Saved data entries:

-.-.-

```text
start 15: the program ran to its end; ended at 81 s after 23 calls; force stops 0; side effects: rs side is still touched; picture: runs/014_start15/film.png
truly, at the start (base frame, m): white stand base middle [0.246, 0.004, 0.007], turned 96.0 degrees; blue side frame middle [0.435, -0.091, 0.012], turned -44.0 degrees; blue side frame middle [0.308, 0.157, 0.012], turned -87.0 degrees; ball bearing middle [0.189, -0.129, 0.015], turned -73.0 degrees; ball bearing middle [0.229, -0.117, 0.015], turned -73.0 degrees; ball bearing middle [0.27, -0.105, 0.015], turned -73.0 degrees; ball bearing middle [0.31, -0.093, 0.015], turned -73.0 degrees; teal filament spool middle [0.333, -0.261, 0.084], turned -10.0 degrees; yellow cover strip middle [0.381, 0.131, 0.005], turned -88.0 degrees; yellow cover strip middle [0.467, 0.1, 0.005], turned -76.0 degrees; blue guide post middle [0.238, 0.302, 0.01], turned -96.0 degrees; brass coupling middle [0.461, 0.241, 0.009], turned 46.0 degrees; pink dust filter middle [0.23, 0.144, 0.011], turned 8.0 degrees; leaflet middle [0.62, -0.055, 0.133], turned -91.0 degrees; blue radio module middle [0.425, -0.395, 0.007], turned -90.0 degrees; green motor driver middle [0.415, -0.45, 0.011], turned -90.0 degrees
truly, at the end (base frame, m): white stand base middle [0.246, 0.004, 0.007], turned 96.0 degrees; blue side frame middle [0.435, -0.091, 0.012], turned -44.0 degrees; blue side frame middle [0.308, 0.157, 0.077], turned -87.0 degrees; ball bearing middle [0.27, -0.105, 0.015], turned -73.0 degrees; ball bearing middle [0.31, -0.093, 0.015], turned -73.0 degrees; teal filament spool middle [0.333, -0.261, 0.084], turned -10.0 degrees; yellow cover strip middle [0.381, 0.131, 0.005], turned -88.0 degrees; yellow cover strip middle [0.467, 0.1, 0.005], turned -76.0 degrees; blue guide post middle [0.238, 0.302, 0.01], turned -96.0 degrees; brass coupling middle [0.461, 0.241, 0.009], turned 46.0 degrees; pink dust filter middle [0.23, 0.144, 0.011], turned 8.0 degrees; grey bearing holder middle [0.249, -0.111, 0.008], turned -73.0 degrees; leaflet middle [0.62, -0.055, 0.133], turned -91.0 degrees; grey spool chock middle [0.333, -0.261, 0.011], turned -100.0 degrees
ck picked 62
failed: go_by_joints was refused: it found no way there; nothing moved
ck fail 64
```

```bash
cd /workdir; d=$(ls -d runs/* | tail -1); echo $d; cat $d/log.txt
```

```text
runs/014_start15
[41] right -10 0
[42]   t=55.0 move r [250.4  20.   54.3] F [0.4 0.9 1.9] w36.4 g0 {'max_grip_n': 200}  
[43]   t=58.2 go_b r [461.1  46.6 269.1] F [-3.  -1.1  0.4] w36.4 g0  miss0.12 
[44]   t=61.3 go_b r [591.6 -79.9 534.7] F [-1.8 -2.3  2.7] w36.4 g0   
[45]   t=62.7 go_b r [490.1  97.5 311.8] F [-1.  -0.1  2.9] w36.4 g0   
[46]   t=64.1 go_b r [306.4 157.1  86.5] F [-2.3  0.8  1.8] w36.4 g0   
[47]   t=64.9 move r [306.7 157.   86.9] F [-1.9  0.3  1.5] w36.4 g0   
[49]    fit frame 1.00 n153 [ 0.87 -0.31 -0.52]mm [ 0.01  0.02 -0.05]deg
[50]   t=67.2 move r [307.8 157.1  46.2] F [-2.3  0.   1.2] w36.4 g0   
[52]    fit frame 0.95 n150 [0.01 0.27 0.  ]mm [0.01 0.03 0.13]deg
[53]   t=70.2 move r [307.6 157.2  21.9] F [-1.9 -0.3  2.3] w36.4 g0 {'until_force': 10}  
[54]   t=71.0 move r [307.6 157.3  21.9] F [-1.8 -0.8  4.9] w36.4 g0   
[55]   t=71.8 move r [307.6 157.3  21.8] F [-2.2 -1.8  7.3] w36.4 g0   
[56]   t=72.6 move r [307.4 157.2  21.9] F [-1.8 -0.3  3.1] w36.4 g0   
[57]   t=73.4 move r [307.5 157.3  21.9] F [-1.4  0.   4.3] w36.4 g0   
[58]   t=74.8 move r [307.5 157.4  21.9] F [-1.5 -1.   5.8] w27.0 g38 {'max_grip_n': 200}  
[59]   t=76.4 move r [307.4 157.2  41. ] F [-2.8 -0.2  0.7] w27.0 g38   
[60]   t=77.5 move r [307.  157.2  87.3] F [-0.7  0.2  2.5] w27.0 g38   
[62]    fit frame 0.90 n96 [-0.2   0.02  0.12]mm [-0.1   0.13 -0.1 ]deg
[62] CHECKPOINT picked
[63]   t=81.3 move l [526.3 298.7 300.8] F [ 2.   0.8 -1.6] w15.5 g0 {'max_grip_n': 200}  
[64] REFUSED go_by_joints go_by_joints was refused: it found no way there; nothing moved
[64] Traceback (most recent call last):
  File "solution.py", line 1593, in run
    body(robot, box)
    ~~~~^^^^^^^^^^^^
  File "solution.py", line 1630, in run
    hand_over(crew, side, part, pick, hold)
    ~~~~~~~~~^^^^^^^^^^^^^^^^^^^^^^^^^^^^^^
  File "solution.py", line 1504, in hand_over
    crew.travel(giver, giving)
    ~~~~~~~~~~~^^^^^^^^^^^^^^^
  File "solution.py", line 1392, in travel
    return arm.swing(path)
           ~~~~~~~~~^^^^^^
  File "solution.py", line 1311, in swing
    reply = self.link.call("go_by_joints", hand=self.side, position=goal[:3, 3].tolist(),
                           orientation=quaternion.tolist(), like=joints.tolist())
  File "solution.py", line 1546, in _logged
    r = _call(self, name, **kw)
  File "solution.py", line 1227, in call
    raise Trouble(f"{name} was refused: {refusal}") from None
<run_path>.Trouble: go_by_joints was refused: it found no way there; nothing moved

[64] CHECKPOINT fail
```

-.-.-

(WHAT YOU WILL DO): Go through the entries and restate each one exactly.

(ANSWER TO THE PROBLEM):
```text
start 15: the program ran to its end; ended at 81 s after 23 calls; force stops 0; side effects: rs side is still touched; picture: runs/014_start15/film.png
truly, at the start (base frame, m): white stand base middle [0.246, 0.004, 0.007], turned 96.0 degrees; blue side frame middle [0.435, -0.091, 0.012], turned -44.0 degrees; blue side frame middle [0.308, 0.157, 0.012], turned -87.0 degrees; ball bearing middle [0.189, -0.129, 0.015], turned -73.0 degrees; ball bearing middle [0.229, -0.117, 0.015], turned -73.0 degrees; ball bearing middle [0.27, -0.105, 0.015], turned -73.0 degrees; ball bearing middle [0.31, -0.093, 0.015], turned -73.0 degrees; teal filament spool middle [0.333, -0.261, 0.084], turned -10.0 degrees; yellow cover strip middle [0.381, 0.131, 0.005], turned -88.0 degrees; yellow cover strip middle [0.467, 0.1, 0.005], turned -76.0 degrees; blue guide post middle [0.238, 0.302, 0.01], turned -96.0 degrees; brass coupling middle [0.461, 0.241, 0.009], turned 46.0 degrees; pink dust filter middle [0.23, 0.144, 0.011], turned 8.0 degrees; leaflet middle [0.62, -0.055, 0.133], turned -91.0 degrees; blue radio module middle [0.425, -0.395, 0.007], turned -90.0 degrees; green motor driver middle [0.415, -0.45, 0.011], turned -90.0 degrees
truly, at the end (base frame, m): white stand base middle [0.246, 0.004, 0.007], turned 96.0 degrees; blue side frame middle [0.435, -0.091, 0.012], turned -44.0 degrees; blue side frame middle [0.308, 0.157, 0.077], turned -87.0 degrees; ball bearing middle [0.27, -0.105, 0.015], turned -73.0 degrees; ball bearing middle [0.31, -0.093, 0.015], turned -73.0 degrees; teal filament spool middle [0.333, -0.261, 0.084], turned -10.0 degrees; yellow cover strip middle [0.381, 0.131, 0.005], turned -88.0 degrees; yellow cover strip middle [0.467, 0.1, 0.005], turned -76.0 degrees; blue guide post middle [0.238, 0.302, 0.01], turned -96.0 degrees; brass coupling middle [0.461, 0.241, 0.009], turned 46.0 degrees; pink dust filter middle [0.23, 0.144, 0.011], turned 8.0 degrees; grey bearing holder middle [0.249, -0.111, 0.008], turned -73.0 degrees; leaflet middle [0.62, -0.055, 0.133], turned -91.0 degrees; grey spool chock middle [0.333, -0.261, 0.011], turned -100.0 degrees
ck picked 62
failed: go_by_joints was refused: it found no way there; nothing moved
ck fail 64
```

```bash
cd /workdir; d=$(ls -d runs/* | tail -1); echo $d; cat $d/log.txt
```

```text
runs/014_start15
[41] right -10 0
[42]   t=55.0 move r [250.4  20.   54.3] F [0.4 0.9 1.9] w36.4 g0 {'max_grip_n': 200}  
[43]   t=58.2 go_b r [461.1  46.6 269.1] F [-3.  -1.1  0.4] w36.4 g0  miss0.12 
[44]   t=61.3 go_b r [591.6 -79.9 534.7] F [-1.8 -2.3  2.7] w36.4 g0   
[45]   t=62.7 go_b r [490.1  97.5 311.8] F [-1.  -0.1  2.9] w36.4 g0   
[46]   t=64.1 go_b r [306.4 157.1  86.5] F [-2.3  0.8  1.8] w36.4 g0   
[47]   t=64.9 move r [306.7 157.   86.9] F [-1.9  0.3  1.5] w36.4 g0   
[49]    fit frame 1.00 n153 [ 0.87 -0.31 -0.52]mm [ 0.01  0.02 -0.05]deg
[50]   t=67.2 move r [307.8 157.1  46.2] F [-2.3  0.   1.2] w36.4 g0   
[52]    fit frame 0.95 n150 [0.01 0.27 0.  ]mm [0.01 0.03 0.13]deg
[53]   t=70.2 move r [307.6 157.2  21.9] F [-1.9 -0.3  2.3] w36.4 g0 {'until_force': 10}  
[54]   t=71.0 move r [307.6 157.3  21.9] F [-1.8 -0.8  4.9] w36.4 g0   
[55]   t=71.8 move r [307.6 157.3  21.8] F [-2.2 -1.8  7.3] w36.4 g0   
[56]   t=72.6 move r [307.4 157.2  21.9] F [-1.8 -0.3  3.1] w36.4 g0   
[57]   t=73.4 move r [307.5 157.3  21.9] F [-1.4  0.   4.3] w36.4 g0   
[58]   t=74.8 move r [307.5 157.4  21.9] F [-1.5 -1.   5.8] w27.0 g38 {'max_grip_n': 200}  
[59]   t=76.4 move r [307.4 157.2  41. ] F [-2.8 -0.2  0.7] w27.0 g38   
[60]   t=77.5 move r [307.  157.2  87.3] F [-0.7  0.2  2.5] w27.0 g38   
[62]    fit frame 0.90 n96 [-0.2   0.02  0.12]mm [-0.1   0.13 -0.1 ]deg
[62] CHECKPOINT picked
[63]   t=81.3 move l [526.3 298.7 300.8] F [ 2.   0.8 -1.6] w15.5 g0 {'max_grip_n': 200}  
[64] REFUSED go_by_joints go_by_joints was refused: it found no way there; nothing moved
[64] Traceback (most recent call last):
  File "solution.py", line 1593, in run
    body(robot, box)
    ~~~~^^^^^^^^^^^^
  File "solution.py", line 1630, in run
    hand_over(crew, side, part, pick, hold)
    ~~~~~~~~~^^^^^^^^^^^^^^^^^^^^^^^^^^^^^^
  File "solution.py", line 1504, in hand_over
    crew.travel(giver, giving)
    ~~~~~~~~~~~^^^^^^^^^^^^^^^
  File "solution.py", line 1392, in travel
    return arm.swing(path)
           ~~~~~~~~~^^^^^^
  File "solution.py", line 1311, in swing
    reply = self.link.call("go_by_joints", hand=self.side, position=goal[:3, 3].tolist(),
                           orientation=quaternion.tolist(), like=joints.tolist())
  File "solution.py", line 1546, in _logged
    r = _call(self, name, **kw)
  File "solution.py", line 1227, in call
    raise Trouble(f"{name} was refused: {refusal}") from None
<run_path>.Trouble: go_by_joints was refused: it found no way there; nothing moved

[64] CHECKPOINT fail
```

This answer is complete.